Cumann Seandalaiochta agus Staire Phort Lairge

Saturday, February 19, 2022

Upcoming Lecture 25th February : Dr Edward Pollard on investigations of the Copper Coast’s eroding promontory forts

 Climate change and archaeology – 
investigations of the Copper Coast’s eroding promontory forts



Ireland's climate is changing with an increase in average annual rainfall, and intense storms and global sea level projected to increase resulting in increased coastal erosion and flooding causing damage to coastal archaeological sites. The EU-funded CHERISH Project is a cross-disciplinary team of specialists in Ireland and Wales developing field methodologies and toolkits to study climate change impacts on coastal cultural heritage. One of their study areas is Waterford’s Copper Coast, which has a rich heritage, including ogham stones, promontory forts, shipwrecks, and historic mining sites, at risk from coastal change.


The CHERISH Project has recently undertaken survey and excavation, using aerial archaeology, geophysics and coring, at some Waterford sites. Coastal promontory forts dating from the Iron Age to the early medieval period are frequently found along the Atlantic coast of Europe and the Irish Sea. Research into the forts is significant as they protrude into the sea making them an unmistakable part of the maritime landscape and of vital importance to passing seafarers for navigation. Conversely, their occupiers were able to observe the sea lanes, allowing them to monitor and to some extent control traffic, and to take defensive action if necessary. 

On the Copper Coast they are located close to important agricultural, mining and wildfowling resources. In this lecture Dr Pollard will present data gathered at four of the remaining 32 promontory forts found along the Copper Coast. Analysis is identifying historic storm and flood deposits, samples for dating, and X-ray fluorescence for chemical composition. Estimates of erosion of the cliffs since the construction of the promontory forts over 1500 years ago suggest a rate of erosion of at least 4cm/yr varying on the rock type, structural features and historic mining activity. Many portions of forts have already been lost to erosion with further damage expected to increase due to climate change.





Edward Pollard is an archaeological researcher on the CHERISH Project based at The Discovery Programme: Centre for Archaeology and Innovation Ireland in Dublin. The CHERISH Project is EU funded also involving the Geological Survey of Ireland, Royal Commission on the Ancient and Historical Monuments of Wales, and University of Aberystwyth. Edward studied archaeology and geology at the University of Bristol followed by maritime archaeology at the University of Ulster.
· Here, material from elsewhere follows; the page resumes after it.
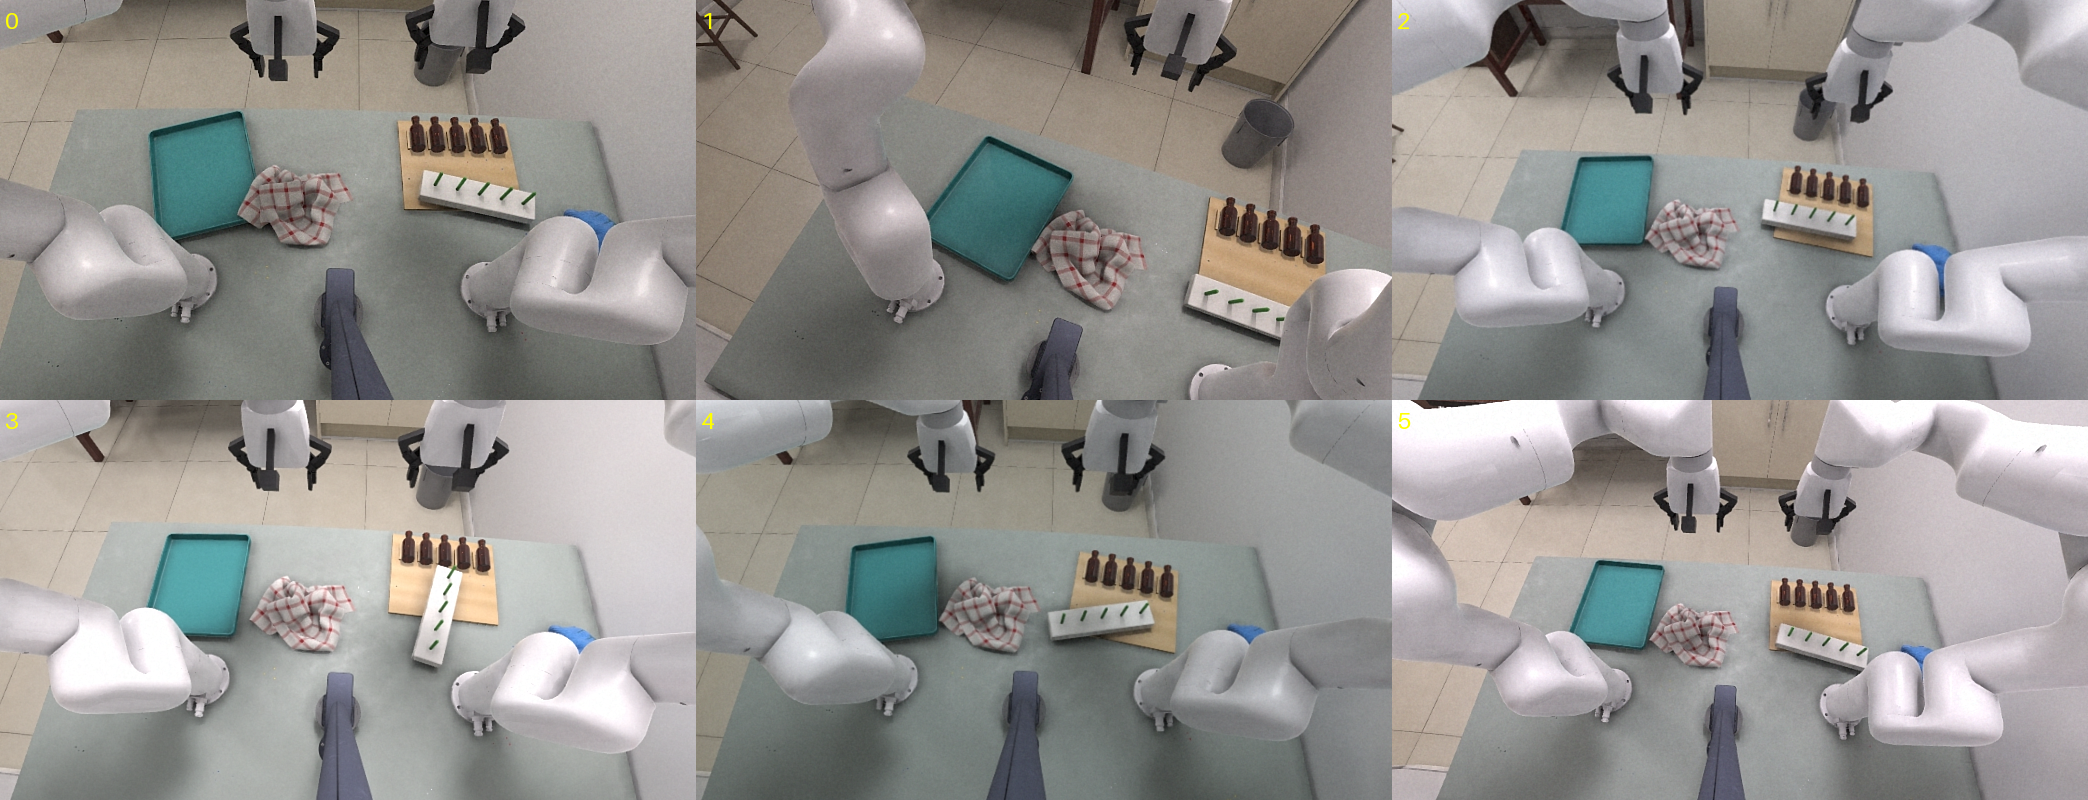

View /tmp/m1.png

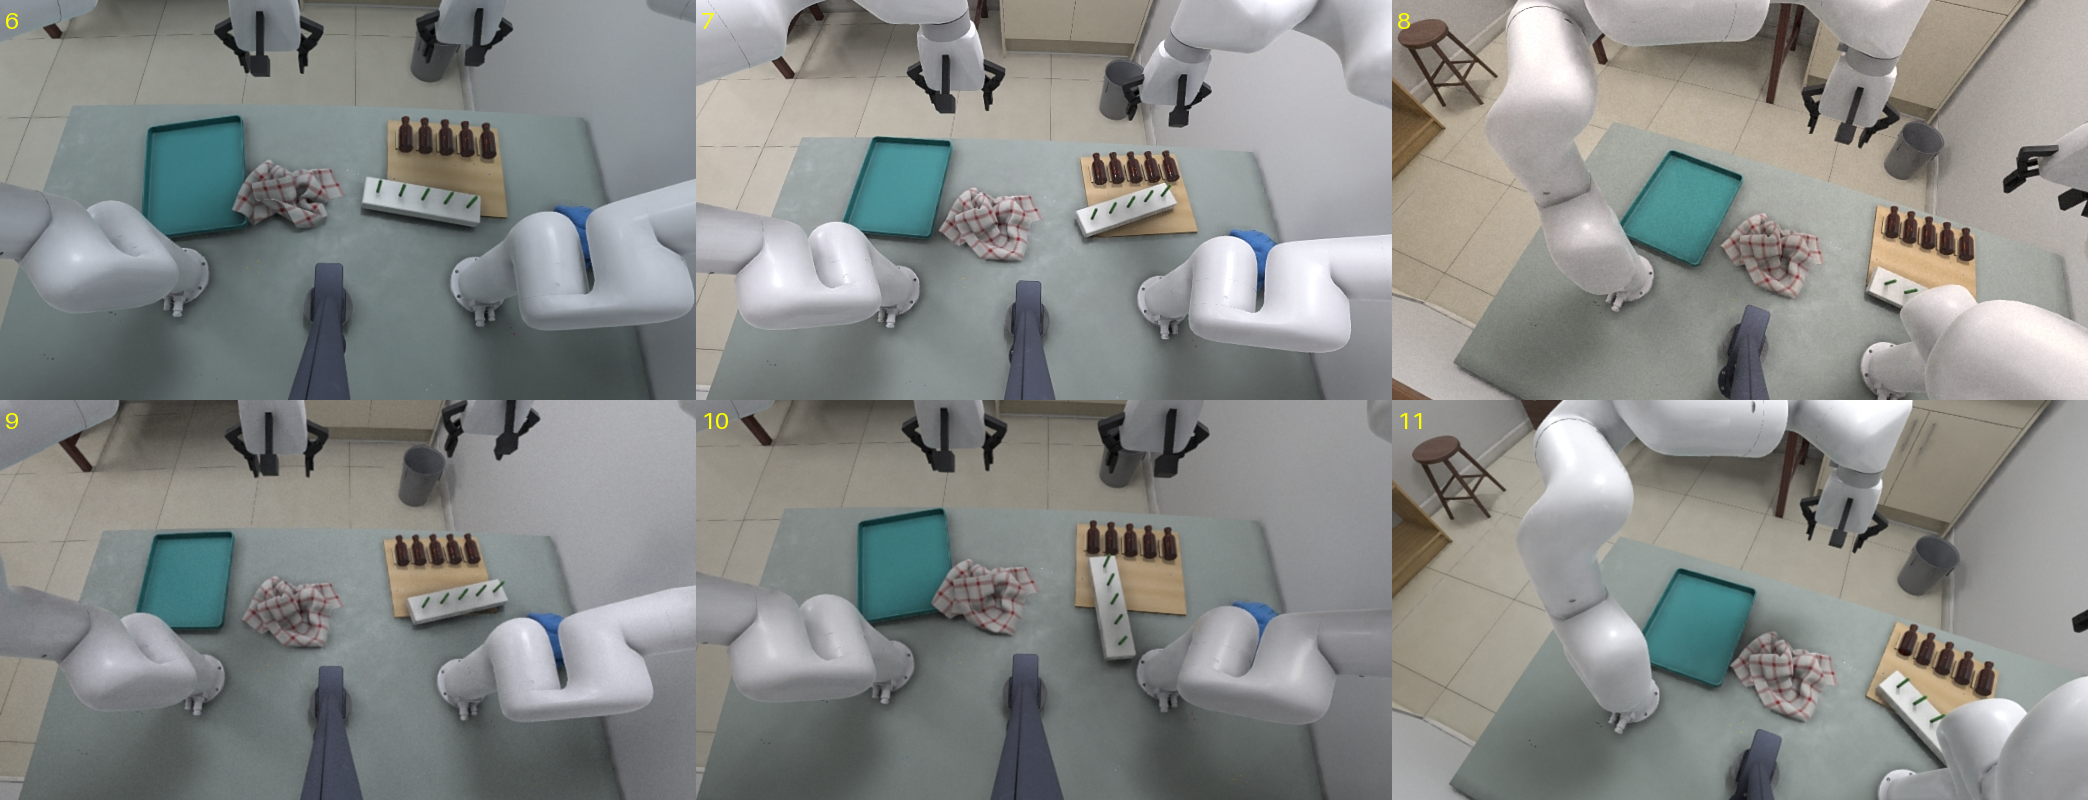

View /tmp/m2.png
This was followed by a PhD on the maritime cultural landscape of the Swahili coast concentrating the World Heritage Site of Kilwa Kisiwani and Bagamoyo in Tanzania. He has also worked commercially as an archaeologist in Western Australia, Ireland and Orkney, and on research projects with the Underwater Archaeology Unit on the Irish shipwreck inventory, University of Stirling soil analysis app, Institut Français d’Archaéologie Orientale on medieval Cairo, Oman Maritime Heritage Project at Qalhat, and with the British Institute in Eastern Africa he worked on medieval urbanisation on Pemba Island, Tanzania; development of the Buganda kingdom around Lake Victoria, Uganda; irrigation systems in the Rift Valley; and rockshelters in Laikipia, Kenya. Prior to working on the CHERISH Project he was Assistant Director of the British Institute in Eastern Africa in Nairobi supporting research around Subsaharan Africa. His interests are in geoarchaeology and the development of ports in the past for sea travel and access to raw materials. The CHERISH Project assists this with the ancient Irish Sea communication to study along with the CHERISH partners based in Wales, and the environmental effects of climate change on the archaeological sites of the coast.